Data Journeys™ don't scan for data flows. They watch data flows happen. They're instrumented into your environment, not running against it.
The result is zero-gap visibility. No windows. No blind spots. No DSPM cost curves to manage.
The business case for real-time DSPM
The argument for real-time isn't just technical. It's economical.
Incident cost reduction. The average data breach costs $4.45 million. Faster detection reduces that cost by $1.5 million on average. Real-time detection is the fastest possible detection.
Compliance efficiency. Point-in-time DSPM requires extensive documentation to prove what happened between scans. Continuous monitoring provides complete evidence automatically. Audits become simpler.
Team productivity. DSPM-based security requires analysts to investigate what happened during gaps. Continuous monitoring shows exactly what happened. Your team gets full context immediately, reducing investigation time from hours to minutes.

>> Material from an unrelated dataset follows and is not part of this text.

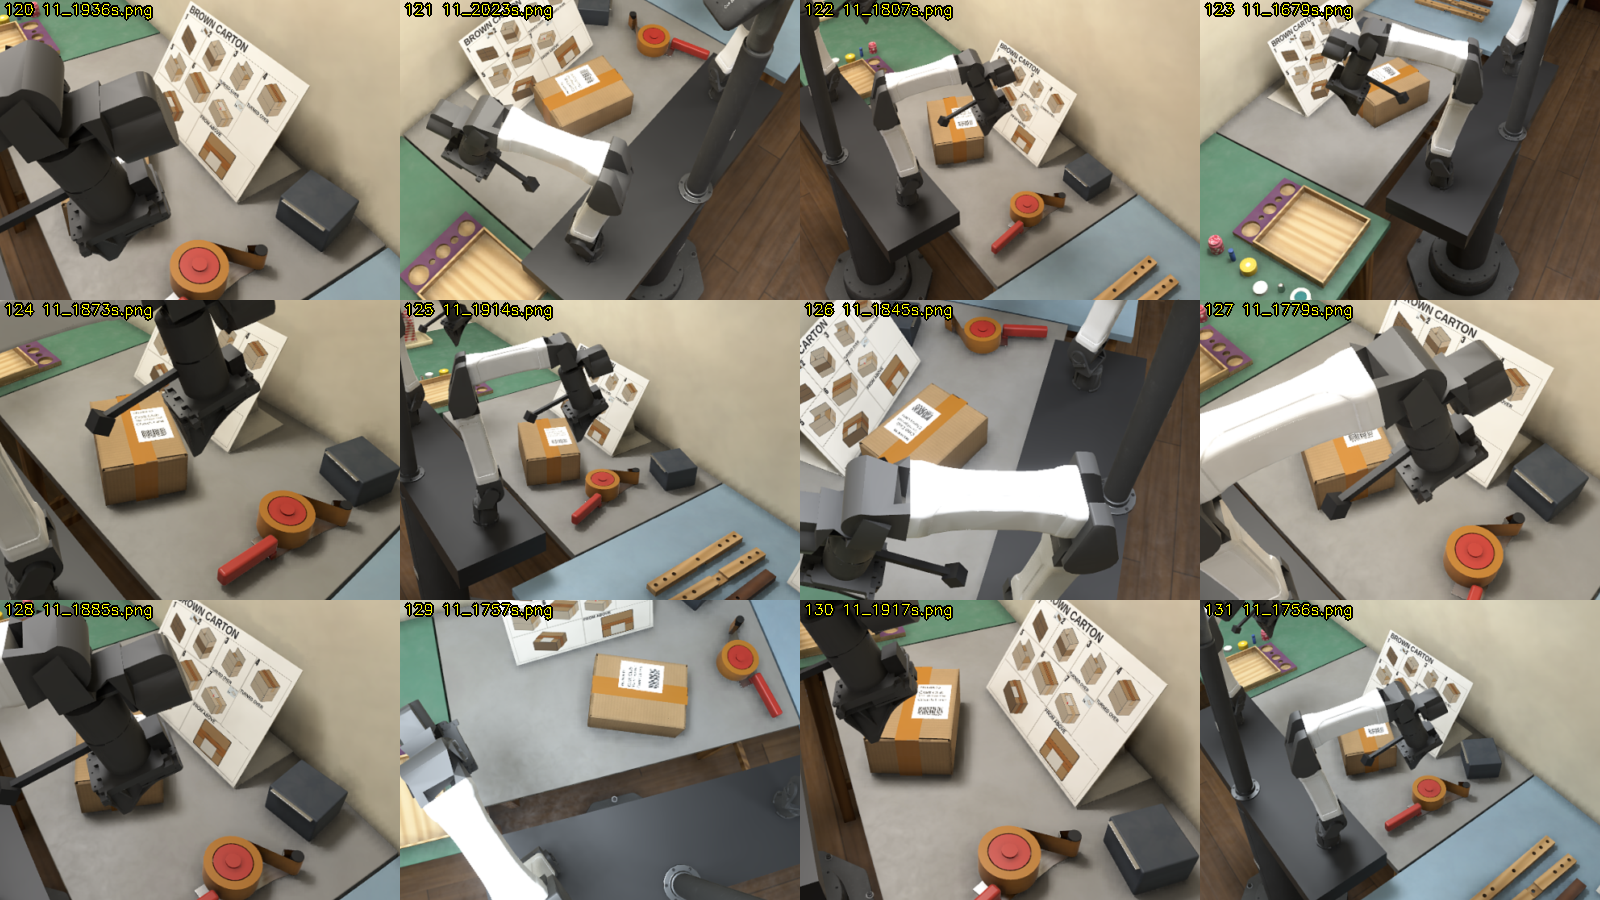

Coverage at scale. As your data footprint grows, DSPM costs grow proportionally. Continuous monitoring through Data Journeys™ scales more efficiently because it observes rather than crawls.
Making the transition
Moving from periodic DSPM to continuous doesn't require a big bang migration.
Start with critical flows. Identify your highest-risk data movements. Customer PII to third parties. Sensitive data into AI systems. Financial records crossing boundaries. Deploy continuous monitoring here first.
Layer, don't replace. Keep your existing DSPM for compliance snapshots and periodic validation. Add continuous monitoring for real-time security. They complement each other.
Measure the gap. Track what continuous monitoring catches that DSPM misses. The delta justifies the investment and guides expansion.
Expand systematically. Once critical flows are covered, expand to adjacent systems. More data types. More integrations. More coverage.
The goal is eliminating DSPM gaps entirely. A 24/7 Data Defense Engineer that sees everything, continuously, without blind spots. Your team gets the visibility and context they need to protect your data around the clock.
Your attackers don't wait for your DSPM schedule. Your security can't afford to either.